Patrick Jay, a betting consultant and former head of trading at Betfair, estimates the global sports betting market is likely worth about $1 trillion a year, having doubled in size in the last five years. He expects it to double again in the next five.

The Australian government, citing a 2015 United Nations conference at which Jay was a speaker, put that figure as high as $3 trillion, of which 90 percent was “illegal” or in contravention of laws regulating gambling in which the bet was placed.

That range of figures, which includes betting on sports from soccer, cricket and tennis to much less widely followed sports like snooker, darts and table tennis but excludes racing, illustrates the difficulty in accurately valuing the overall market.

“It has grown because of mobile technology. It allows people to place bets anywhere, anytime,” Jay told Reuters. “People are also dealing in credit, and therefore accounts are being run all over the world. It has created a perfect combination.”

Leading bookmakers including Betfair Group PLC, Ladbrokes PLC, Paddy Power PLC and William Hill PLC did not respond to requests for comment. There have not been any allegations of wrongdoing by the bookmakers in the World Tennis scandal.

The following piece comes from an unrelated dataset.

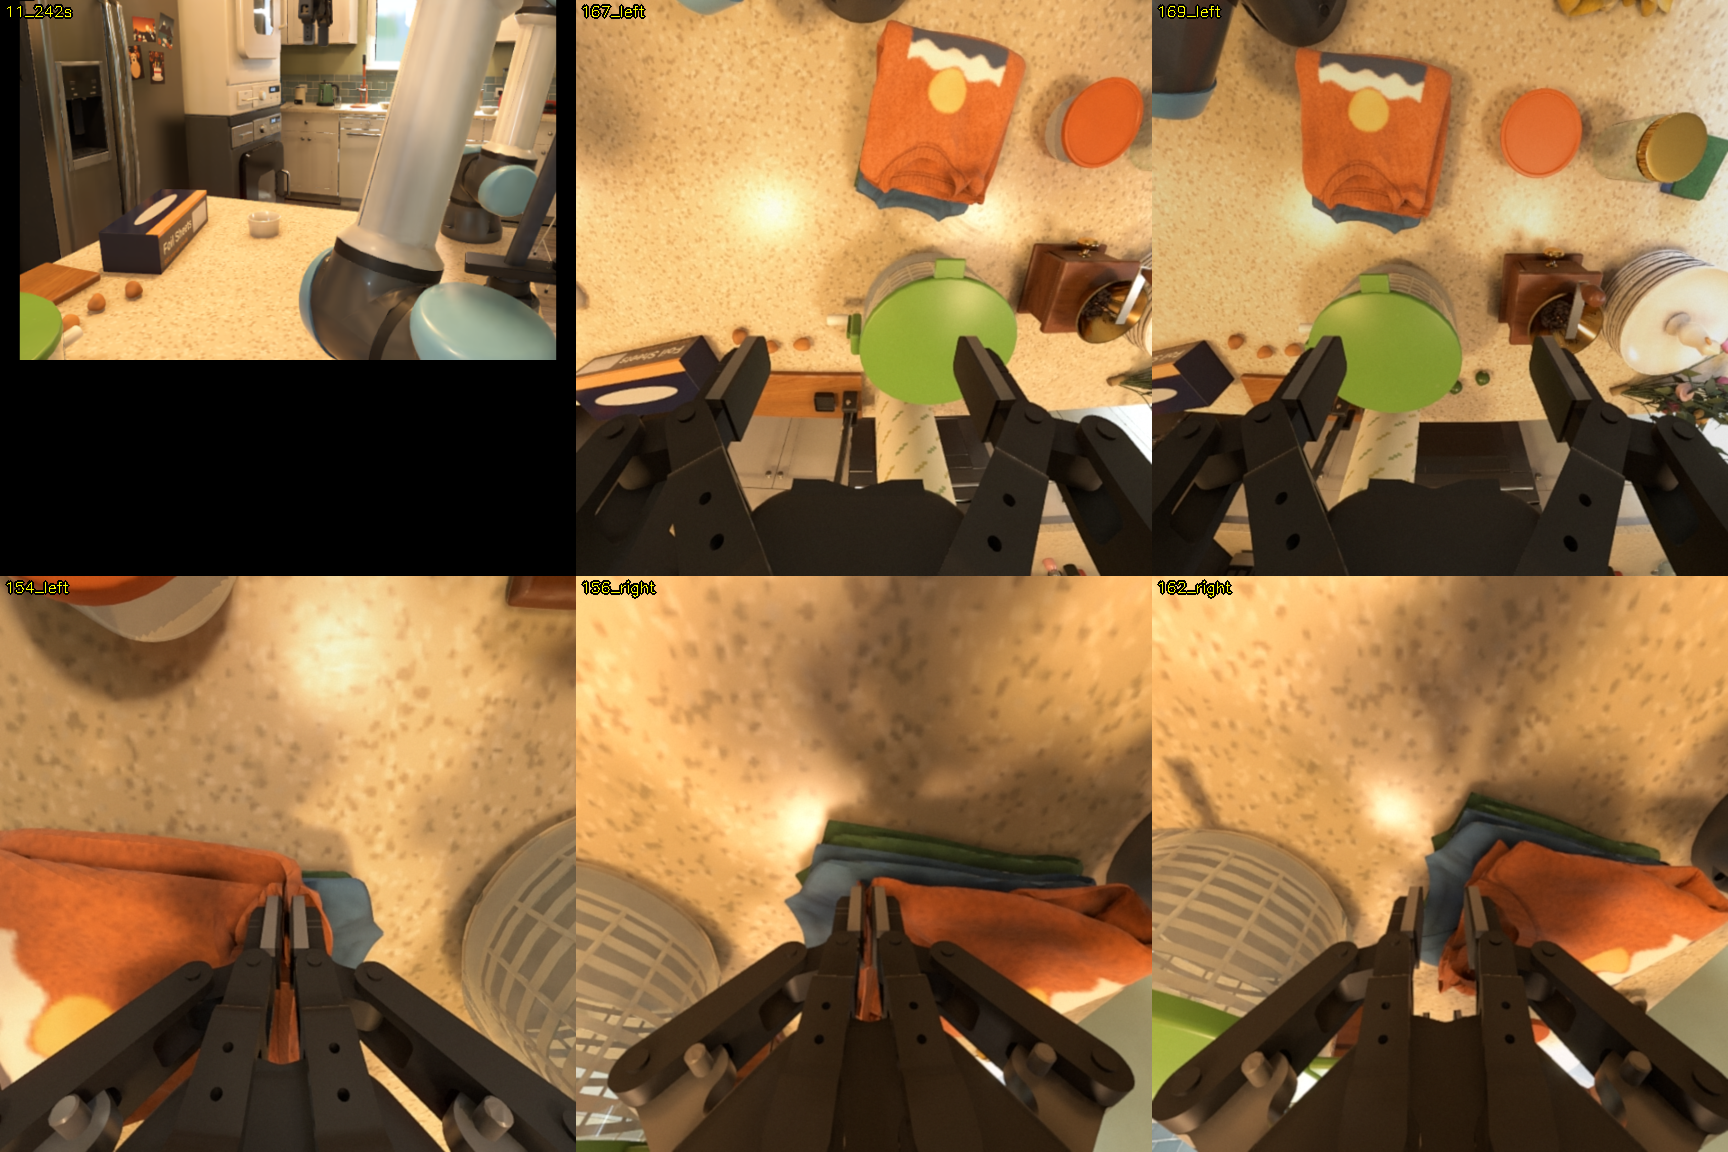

Worried about the boom in sports betting and incidents of match fixing, countries like Australia and across the European Union are in the process of reviewing laws that experts like Gainsbury say are “hopelessly outdated”.

In Australia, for example, 2001 laws regulating Internet sport betting bar anyone from placing a bet on a sporting event online once it has begun, despite allowing live betting over the phone or at retail bookmakers.

William Hill, an official partner of the Australian Open, has a new “Bet-in-Play” feature for its Australian customers that requires access to a smartphone’s microphone while the bet is placed to comply with such laws.

“There’s been a lot of stagnation where a lot of countries originally said, ‘Well this is illegal, we won’t let them do this’, but of course with the internet you can’t make things illegal and stop people going online,” Gainsbury said.